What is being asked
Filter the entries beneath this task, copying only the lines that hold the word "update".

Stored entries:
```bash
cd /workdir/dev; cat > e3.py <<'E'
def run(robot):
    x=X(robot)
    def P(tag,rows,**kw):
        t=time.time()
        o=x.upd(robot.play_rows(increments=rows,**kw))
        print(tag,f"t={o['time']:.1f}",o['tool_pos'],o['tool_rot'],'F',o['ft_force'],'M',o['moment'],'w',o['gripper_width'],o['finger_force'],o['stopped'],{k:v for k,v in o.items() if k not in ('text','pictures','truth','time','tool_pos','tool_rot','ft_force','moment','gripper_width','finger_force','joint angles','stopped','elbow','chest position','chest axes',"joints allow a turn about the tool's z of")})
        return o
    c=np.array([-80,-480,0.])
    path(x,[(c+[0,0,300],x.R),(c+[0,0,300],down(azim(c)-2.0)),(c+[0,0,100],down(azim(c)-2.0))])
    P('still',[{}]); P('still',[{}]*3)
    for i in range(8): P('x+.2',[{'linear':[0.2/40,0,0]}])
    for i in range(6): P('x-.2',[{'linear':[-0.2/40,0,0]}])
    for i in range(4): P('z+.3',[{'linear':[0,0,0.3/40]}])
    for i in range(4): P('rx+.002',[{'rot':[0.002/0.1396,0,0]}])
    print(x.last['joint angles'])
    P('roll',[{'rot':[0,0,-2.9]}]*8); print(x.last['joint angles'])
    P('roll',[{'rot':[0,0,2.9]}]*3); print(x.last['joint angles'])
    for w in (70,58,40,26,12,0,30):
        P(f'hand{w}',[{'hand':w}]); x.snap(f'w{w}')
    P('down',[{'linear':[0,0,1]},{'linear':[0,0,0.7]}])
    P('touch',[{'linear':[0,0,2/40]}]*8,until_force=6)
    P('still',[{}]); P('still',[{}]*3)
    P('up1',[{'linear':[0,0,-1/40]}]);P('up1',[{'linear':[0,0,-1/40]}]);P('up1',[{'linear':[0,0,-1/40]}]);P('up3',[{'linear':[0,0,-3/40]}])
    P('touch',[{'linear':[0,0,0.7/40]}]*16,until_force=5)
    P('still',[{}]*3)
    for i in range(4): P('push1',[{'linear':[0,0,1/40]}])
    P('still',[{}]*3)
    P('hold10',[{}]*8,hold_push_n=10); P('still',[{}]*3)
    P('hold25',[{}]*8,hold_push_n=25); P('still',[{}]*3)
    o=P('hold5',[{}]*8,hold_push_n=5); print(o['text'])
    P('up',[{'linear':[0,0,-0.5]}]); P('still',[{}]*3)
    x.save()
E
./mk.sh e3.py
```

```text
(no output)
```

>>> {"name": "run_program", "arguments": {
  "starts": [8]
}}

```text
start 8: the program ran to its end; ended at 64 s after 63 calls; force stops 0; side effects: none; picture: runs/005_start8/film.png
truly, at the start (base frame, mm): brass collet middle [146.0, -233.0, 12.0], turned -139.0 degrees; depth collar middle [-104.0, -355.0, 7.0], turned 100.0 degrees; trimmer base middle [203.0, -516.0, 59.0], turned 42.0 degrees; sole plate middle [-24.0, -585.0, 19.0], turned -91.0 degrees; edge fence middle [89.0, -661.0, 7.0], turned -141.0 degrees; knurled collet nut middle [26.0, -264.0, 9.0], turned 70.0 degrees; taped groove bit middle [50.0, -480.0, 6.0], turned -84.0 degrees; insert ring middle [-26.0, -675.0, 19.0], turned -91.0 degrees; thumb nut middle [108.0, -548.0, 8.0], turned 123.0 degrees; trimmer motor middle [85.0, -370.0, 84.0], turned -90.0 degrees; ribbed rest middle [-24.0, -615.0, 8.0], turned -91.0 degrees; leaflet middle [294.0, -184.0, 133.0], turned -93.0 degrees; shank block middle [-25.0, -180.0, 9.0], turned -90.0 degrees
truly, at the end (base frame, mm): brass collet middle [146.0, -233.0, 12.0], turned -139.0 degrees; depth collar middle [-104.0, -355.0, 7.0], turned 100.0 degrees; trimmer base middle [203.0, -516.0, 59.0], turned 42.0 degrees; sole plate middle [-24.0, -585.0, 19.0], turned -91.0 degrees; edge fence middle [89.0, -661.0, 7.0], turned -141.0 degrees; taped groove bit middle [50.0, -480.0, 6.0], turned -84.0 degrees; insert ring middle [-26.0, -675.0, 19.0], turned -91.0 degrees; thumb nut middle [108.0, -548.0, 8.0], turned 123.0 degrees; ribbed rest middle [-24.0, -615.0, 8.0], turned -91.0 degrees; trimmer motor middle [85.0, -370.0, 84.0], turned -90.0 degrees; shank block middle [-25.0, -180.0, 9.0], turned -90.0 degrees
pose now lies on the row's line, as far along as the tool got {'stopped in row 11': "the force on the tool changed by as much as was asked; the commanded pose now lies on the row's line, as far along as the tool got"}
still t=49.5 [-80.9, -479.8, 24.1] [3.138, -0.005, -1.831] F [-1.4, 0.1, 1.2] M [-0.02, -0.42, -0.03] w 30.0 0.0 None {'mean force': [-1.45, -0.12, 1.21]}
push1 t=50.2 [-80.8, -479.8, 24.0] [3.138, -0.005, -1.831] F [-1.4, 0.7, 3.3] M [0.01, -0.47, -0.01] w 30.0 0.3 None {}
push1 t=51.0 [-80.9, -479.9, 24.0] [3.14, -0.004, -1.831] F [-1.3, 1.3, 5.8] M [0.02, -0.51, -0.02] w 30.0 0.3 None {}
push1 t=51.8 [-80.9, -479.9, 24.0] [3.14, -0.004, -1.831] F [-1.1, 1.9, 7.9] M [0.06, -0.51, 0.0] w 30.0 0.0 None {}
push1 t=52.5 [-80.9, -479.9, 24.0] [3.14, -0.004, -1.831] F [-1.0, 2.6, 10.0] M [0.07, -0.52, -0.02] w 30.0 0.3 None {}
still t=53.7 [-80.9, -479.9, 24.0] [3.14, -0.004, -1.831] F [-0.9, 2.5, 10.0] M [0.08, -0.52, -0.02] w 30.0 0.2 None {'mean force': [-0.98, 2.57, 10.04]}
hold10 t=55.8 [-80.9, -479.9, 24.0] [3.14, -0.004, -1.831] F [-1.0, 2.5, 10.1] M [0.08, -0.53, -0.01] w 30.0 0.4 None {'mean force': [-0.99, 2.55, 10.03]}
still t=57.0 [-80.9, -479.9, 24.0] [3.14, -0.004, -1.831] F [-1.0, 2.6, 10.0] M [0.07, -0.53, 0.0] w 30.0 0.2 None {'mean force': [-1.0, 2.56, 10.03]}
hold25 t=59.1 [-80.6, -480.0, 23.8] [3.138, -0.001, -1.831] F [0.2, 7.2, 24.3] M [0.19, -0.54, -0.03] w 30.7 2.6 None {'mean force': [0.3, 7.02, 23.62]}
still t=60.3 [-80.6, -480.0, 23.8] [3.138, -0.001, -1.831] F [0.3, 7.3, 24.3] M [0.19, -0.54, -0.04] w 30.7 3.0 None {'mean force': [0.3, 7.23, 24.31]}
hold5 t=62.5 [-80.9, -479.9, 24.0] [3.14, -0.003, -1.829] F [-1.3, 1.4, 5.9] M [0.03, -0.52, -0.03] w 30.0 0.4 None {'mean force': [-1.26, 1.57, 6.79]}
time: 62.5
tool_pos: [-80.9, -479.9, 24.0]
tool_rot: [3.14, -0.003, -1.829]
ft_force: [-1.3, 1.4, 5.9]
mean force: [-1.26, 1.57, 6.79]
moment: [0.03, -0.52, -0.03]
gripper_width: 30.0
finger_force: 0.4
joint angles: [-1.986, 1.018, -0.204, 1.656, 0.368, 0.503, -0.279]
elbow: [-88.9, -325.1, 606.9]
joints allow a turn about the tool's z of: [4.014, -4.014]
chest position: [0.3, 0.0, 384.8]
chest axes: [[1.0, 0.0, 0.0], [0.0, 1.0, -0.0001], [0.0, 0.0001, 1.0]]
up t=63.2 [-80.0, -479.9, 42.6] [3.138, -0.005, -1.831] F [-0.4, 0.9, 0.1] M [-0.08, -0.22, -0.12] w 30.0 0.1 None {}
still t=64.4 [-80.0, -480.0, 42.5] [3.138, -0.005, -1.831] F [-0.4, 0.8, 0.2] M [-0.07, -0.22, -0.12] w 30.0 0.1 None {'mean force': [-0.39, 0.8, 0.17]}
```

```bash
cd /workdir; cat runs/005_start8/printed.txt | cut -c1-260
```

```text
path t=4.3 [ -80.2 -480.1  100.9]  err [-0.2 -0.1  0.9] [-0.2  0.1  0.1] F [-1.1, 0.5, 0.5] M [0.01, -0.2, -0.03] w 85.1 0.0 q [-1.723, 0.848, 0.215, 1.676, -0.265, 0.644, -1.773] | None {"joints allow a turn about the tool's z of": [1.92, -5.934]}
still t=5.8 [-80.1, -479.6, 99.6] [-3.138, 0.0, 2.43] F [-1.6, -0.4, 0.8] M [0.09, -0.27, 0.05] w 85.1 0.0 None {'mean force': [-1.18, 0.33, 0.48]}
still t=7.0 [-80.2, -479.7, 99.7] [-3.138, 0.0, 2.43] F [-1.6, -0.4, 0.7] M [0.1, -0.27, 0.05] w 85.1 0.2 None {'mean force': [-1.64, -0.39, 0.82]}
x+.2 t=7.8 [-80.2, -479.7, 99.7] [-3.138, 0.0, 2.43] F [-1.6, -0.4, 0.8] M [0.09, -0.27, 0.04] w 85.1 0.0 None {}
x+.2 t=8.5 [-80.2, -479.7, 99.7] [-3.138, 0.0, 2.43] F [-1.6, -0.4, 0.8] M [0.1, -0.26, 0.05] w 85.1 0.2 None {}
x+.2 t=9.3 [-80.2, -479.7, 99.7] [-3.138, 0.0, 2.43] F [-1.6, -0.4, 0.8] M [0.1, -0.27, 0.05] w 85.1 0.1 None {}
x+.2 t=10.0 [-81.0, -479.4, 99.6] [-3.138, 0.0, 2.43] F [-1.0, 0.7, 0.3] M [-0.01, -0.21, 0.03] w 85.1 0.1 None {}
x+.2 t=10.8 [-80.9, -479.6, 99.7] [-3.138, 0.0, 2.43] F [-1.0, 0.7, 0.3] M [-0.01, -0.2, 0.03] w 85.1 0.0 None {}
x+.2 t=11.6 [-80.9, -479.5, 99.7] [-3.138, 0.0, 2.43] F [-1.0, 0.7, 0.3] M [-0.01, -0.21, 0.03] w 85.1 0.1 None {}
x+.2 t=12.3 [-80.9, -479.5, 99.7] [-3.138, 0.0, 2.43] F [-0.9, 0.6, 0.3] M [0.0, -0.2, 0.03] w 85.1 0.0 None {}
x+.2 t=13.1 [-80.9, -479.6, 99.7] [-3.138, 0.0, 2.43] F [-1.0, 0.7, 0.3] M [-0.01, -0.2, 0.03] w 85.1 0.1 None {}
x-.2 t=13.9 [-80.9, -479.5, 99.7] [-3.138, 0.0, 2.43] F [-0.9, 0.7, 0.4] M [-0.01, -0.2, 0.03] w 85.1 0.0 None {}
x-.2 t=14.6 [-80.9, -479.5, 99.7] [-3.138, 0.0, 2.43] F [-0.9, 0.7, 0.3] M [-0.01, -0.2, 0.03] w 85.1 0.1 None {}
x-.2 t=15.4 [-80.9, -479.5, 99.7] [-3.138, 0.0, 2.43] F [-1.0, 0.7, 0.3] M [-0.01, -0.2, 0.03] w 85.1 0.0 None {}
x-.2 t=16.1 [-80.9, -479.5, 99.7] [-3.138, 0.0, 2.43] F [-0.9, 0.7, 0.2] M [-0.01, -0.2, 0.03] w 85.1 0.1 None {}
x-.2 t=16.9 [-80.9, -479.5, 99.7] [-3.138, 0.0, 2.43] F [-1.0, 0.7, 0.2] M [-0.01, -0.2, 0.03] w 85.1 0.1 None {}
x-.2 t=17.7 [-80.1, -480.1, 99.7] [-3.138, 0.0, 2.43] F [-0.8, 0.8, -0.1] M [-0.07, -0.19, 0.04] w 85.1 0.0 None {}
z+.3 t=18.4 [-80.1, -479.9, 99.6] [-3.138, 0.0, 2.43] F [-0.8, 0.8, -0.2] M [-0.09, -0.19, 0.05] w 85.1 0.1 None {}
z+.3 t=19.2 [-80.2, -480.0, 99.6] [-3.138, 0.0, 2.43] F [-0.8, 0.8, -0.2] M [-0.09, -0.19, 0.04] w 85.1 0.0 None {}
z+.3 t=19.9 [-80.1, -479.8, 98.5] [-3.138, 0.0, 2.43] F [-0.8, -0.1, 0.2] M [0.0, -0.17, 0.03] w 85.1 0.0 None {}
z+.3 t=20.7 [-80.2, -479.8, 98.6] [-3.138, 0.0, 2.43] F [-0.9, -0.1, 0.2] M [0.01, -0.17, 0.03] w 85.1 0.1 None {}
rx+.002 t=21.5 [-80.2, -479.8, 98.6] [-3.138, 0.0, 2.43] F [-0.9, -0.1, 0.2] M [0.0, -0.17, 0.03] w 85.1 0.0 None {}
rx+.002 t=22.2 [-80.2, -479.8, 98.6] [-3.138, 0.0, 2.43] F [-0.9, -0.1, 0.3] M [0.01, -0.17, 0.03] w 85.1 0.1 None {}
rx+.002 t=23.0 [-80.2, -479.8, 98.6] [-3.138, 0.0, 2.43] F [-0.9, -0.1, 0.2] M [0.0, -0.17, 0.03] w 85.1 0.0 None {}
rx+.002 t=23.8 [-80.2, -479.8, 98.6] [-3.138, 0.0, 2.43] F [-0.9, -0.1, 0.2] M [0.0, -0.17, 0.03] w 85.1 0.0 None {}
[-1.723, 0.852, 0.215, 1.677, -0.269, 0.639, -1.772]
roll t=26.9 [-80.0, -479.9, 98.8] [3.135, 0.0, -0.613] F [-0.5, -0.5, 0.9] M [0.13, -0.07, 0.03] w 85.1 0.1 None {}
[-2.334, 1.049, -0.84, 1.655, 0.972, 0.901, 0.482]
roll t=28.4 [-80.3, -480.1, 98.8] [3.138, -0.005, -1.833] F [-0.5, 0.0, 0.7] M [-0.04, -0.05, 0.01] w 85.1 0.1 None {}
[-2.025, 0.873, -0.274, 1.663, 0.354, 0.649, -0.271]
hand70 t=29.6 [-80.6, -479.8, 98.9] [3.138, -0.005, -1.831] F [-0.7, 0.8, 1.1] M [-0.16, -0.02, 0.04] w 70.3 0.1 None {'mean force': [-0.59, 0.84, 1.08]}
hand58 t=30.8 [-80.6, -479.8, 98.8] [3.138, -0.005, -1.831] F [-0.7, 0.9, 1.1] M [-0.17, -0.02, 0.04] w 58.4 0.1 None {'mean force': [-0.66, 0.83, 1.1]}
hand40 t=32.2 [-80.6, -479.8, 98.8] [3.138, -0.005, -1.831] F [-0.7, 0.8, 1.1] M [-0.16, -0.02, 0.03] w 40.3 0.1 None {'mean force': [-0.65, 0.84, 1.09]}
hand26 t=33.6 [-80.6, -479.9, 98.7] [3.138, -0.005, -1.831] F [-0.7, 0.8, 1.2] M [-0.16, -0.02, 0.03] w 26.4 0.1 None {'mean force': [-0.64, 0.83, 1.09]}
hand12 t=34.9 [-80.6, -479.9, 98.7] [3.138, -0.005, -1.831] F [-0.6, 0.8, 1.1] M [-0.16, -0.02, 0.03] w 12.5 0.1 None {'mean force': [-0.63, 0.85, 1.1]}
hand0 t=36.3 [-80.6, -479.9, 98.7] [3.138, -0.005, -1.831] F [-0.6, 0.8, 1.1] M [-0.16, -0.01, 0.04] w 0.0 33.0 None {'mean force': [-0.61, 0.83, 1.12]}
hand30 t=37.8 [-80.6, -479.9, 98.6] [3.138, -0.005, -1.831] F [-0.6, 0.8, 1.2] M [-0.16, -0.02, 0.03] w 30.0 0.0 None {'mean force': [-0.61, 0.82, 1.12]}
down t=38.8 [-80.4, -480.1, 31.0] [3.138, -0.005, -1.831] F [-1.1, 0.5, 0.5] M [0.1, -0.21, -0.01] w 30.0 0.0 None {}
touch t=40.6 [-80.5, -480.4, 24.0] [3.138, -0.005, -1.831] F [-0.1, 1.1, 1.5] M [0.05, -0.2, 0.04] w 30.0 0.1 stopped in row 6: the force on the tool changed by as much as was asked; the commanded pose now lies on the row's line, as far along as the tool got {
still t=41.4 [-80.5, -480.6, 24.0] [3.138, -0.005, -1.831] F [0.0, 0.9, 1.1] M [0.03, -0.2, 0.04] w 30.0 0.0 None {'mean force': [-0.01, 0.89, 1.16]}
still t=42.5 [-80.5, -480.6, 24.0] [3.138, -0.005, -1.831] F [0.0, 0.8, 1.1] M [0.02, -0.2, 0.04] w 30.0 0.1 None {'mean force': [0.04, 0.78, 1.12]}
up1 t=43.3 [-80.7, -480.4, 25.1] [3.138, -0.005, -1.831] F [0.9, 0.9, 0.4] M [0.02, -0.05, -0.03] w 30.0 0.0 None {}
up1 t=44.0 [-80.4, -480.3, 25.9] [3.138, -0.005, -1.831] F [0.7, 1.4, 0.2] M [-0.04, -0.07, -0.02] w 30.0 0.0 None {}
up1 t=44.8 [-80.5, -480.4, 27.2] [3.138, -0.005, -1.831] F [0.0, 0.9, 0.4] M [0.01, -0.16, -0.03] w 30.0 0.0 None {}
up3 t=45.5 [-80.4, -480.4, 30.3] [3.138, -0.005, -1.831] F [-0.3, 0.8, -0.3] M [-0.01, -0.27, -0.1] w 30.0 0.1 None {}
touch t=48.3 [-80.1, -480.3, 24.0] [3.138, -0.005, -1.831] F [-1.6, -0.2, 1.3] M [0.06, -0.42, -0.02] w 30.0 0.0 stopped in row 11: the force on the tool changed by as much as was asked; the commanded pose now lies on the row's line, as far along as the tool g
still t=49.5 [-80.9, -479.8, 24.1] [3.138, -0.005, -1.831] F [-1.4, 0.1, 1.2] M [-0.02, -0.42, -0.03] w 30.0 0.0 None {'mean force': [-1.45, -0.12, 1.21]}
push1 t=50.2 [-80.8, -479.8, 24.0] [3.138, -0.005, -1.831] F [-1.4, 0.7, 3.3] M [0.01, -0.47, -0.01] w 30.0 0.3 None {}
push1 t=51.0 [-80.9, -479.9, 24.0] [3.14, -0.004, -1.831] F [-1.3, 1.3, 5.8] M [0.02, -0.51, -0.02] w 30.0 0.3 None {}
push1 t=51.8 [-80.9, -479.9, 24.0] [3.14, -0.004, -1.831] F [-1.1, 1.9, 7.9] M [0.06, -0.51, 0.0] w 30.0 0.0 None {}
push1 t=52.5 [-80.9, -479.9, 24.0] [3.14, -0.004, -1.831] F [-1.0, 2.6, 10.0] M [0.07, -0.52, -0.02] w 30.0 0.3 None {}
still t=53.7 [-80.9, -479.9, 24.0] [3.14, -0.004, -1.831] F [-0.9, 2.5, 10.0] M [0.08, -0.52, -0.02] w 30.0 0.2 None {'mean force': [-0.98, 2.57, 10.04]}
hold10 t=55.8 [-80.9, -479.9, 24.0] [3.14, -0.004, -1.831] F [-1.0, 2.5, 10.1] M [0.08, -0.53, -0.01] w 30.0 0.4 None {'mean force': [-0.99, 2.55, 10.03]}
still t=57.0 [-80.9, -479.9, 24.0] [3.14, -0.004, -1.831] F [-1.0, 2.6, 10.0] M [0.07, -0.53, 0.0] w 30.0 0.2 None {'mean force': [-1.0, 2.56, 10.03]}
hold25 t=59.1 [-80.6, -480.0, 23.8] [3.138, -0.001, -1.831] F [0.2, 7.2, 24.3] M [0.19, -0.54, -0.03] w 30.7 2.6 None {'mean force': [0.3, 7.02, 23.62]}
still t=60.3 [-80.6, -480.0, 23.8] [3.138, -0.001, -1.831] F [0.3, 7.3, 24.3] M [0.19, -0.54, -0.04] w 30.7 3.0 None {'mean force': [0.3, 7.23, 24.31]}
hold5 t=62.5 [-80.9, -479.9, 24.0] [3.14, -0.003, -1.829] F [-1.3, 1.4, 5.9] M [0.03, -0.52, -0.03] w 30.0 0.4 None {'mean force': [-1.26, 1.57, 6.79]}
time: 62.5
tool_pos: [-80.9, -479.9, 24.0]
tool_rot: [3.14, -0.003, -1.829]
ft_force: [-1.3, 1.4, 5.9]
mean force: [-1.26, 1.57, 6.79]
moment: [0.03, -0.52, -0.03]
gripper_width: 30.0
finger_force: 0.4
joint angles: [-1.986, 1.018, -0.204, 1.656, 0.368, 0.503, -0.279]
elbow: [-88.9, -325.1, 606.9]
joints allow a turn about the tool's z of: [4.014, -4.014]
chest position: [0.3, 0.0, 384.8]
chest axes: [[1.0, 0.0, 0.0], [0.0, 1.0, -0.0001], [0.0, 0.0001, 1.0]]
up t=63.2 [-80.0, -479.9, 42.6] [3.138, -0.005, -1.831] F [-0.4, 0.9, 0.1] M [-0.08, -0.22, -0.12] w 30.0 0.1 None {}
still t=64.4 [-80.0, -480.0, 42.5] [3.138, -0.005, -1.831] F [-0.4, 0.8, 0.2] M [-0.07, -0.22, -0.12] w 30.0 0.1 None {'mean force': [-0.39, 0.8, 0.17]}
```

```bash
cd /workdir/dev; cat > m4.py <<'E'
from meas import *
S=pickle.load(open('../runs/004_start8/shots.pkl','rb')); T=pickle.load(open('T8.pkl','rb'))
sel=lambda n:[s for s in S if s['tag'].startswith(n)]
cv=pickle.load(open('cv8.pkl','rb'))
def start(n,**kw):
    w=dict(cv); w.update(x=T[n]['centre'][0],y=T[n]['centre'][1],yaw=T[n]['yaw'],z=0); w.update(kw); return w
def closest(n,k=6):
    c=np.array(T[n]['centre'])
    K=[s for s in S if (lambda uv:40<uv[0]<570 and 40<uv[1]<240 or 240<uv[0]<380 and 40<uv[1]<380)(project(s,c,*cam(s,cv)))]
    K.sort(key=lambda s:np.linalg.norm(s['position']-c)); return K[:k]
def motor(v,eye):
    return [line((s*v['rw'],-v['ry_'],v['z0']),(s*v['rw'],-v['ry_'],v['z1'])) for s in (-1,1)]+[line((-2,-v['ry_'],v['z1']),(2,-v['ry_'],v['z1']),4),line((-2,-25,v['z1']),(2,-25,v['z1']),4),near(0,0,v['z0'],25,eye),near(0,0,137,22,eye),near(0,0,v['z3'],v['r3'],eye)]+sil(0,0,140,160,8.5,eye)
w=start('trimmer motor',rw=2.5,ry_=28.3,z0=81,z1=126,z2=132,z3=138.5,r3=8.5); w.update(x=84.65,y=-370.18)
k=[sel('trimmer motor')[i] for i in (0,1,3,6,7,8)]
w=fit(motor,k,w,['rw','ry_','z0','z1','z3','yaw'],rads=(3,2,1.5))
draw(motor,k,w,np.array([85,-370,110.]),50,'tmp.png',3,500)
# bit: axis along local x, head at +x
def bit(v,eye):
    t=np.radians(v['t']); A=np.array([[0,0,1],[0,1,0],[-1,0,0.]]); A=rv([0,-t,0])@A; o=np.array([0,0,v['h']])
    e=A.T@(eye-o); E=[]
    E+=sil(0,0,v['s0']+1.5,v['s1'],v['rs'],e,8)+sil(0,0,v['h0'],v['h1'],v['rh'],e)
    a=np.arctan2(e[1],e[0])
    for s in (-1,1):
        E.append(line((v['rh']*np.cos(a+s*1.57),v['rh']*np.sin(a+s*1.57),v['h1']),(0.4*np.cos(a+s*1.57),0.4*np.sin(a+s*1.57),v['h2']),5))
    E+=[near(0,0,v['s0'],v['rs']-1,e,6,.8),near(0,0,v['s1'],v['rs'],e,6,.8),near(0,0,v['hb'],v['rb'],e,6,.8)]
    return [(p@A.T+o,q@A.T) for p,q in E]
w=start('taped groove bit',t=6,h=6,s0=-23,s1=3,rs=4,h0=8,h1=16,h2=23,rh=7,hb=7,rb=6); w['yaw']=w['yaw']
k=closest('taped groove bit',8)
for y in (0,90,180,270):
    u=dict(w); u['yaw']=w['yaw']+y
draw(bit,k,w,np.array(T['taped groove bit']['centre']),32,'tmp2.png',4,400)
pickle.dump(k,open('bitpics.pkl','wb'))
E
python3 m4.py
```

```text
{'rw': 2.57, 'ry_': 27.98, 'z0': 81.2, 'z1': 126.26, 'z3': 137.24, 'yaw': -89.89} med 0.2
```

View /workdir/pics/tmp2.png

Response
    w=dict(cv); w.update(x=T[n]['centre'][0],y=T[n]['centre'][1],yaw=T[n]['yaw'],z=0); w.update(kw); return w
w=start('trimmer motor',rw=2.5,ry_=28.3,z0=81,z1=126,z2=132,z3=138.5,r3=8.5); w.update(x=84.65,y=-370.18)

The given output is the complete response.